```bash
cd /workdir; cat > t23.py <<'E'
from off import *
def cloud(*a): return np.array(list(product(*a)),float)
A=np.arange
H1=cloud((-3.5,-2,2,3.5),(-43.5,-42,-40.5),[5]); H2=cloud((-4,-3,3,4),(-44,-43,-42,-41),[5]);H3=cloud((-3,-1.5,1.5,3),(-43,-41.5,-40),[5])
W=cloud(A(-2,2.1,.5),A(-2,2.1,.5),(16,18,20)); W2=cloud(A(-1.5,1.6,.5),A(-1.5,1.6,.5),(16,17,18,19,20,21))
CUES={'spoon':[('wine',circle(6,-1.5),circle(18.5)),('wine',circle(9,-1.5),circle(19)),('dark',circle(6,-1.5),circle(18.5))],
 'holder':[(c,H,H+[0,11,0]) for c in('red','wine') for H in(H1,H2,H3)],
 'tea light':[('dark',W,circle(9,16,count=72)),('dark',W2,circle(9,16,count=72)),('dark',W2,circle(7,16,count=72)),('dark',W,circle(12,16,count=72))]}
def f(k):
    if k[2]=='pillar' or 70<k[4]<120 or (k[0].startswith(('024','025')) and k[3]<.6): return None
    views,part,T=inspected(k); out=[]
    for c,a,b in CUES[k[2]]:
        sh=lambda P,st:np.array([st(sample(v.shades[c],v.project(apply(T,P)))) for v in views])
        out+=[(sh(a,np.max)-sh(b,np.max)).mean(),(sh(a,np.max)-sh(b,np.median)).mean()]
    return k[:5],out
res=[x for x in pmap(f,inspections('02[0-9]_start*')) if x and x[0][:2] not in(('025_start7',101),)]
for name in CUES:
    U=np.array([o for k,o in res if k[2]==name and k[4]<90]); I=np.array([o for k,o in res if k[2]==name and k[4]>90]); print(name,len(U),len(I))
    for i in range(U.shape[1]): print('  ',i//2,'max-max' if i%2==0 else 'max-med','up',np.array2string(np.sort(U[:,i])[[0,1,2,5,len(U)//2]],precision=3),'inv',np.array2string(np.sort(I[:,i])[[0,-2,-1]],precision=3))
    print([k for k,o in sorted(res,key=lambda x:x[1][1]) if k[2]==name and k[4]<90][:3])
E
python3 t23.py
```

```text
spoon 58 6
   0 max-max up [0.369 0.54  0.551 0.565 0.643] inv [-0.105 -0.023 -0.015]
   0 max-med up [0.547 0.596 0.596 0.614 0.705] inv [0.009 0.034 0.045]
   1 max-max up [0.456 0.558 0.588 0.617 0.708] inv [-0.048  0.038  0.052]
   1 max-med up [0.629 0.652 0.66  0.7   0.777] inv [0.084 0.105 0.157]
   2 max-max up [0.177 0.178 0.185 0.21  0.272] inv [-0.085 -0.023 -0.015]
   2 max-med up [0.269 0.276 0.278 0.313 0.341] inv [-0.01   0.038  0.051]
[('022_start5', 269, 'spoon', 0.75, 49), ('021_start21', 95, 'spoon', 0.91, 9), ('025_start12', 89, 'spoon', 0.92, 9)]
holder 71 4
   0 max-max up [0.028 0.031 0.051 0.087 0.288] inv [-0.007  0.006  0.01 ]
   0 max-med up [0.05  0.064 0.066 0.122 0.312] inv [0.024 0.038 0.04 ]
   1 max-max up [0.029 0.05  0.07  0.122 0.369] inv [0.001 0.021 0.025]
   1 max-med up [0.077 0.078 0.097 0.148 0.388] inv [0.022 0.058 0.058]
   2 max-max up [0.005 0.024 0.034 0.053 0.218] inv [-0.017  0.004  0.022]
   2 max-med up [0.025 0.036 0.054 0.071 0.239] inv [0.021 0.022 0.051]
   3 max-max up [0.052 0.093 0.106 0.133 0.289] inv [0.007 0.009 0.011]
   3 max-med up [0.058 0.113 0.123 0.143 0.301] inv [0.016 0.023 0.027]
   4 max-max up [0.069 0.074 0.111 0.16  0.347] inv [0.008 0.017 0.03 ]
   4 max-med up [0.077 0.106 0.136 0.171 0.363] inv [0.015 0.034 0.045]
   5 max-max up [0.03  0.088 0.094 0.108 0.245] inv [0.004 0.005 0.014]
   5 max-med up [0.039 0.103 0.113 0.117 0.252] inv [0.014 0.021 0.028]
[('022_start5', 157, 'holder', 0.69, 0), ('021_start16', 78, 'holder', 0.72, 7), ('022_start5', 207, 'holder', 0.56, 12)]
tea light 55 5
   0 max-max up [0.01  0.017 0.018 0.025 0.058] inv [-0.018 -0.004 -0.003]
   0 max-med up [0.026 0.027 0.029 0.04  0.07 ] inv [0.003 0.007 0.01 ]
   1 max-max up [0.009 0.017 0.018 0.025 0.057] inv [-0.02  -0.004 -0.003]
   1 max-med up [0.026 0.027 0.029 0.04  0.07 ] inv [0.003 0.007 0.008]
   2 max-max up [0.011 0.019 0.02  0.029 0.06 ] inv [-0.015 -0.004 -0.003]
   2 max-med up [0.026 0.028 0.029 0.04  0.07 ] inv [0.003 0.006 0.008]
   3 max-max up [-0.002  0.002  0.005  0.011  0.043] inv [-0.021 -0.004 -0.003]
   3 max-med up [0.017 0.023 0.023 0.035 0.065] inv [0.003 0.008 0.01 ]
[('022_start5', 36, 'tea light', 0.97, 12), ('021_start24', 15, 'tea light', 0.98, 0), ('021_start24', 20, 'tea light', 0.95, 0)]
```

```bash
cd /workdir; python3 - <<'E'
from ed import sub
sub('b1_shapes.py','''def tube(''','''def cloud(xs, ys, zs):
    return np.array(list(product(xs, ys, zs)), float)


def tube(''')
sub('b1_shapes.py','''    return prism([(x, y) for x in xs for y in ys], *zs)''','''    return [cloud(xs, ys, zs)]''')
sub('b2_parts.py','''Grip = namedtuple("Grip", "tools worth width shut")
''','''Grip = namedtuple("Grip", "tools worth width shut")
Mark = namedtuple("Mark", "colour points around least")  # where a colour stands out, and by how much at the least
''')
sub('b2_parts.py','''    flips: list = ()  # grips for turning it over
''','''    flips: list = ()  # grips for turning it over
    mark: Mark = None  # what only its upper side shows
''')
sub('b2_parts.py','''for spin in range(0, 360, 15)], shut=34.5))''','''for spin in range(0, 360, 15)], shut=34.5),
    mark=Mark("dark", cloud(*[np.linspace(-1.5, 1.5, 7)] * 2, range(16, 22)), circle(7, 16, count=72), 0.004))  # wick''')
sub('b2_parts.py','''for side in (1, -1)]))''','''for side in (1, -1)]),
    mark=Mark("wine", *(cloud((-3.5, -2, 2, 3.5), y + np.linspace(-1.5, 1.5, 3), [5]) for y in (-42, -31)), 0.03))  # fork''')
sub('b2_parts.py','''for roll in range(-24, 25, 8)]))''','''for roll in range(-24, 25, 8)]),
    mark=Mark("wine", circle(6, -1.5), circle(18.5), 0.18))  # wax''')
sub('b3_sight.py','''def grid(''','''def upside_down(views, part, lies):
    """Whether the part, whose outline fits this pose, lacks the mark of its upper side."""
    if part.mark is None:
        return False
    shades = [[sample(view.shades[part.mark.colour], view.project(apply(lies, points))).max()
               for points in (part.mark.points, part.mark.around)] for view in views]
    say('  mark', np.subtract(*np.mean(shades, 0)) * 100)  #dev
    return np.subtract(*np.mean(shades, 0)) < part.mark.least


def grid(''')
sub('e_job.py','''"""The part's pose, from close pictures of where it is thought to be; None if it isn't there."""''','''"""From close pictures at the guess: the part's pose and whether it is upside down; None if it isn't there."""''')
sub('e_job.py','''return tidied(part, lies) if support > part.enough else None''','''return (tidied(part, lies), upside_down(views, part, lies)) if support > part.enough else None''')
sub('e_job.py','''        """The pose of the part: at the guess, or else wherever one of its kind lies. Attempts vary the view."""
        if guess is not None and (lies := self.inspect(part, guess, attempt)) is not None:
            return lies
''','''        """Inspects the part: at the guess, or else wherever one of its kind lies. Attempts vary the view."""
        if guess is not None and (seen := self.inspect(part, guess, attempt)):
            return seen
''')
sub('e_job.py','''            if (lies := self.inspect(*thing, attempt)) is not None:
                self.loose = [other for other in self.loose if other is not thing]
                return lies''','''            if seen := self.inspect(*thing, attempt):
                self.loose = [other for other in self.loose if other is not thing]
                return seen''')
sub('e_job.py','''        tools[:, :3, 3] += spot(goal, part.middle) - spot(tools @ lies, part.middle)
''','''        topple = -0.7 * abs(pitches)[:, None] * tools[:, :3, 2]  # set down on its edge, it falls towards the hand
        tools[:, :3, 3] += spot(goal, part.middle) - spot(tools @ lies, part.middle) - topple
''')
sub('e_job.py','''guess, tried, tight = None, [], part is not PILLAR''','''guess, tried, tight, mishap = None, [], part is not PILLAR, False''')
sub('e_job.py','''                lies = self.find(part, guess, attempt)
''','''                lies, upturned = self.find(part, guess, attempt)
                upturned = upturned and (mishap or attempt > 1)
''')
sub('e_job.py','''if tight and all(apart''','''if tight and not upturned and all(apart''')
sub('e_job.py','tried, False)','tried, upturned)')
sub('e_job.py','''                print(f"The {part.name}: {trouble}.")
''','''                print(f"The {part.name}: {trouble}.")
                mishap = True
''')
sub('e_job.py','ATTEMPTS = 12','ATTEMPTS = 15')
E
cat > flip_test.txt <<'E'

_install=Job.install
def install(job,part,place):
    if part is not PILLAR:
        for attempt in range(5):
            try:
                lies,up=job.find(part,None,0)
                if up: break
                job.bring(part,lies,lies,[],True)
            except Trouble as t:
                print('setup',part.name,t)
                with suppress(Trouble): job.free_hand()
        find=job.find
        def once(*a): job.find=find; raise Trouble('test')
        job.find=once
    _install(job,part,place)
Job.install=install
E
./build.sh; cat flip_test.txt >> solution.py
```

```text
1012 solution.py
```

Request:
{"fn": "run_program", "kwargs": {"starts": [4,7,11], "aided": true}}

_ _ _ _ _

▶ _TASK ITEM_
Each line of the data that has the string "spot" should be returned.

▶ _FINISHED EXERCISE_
sub('e_job.py','''        tools[:, :3, 3] += spot(goal, part.middle) - spot(tools @ lies, part.middle)
        tools[:, :3, 3] += spot(goal, part.middle) - spot(tools @ lies, part.middle) - topple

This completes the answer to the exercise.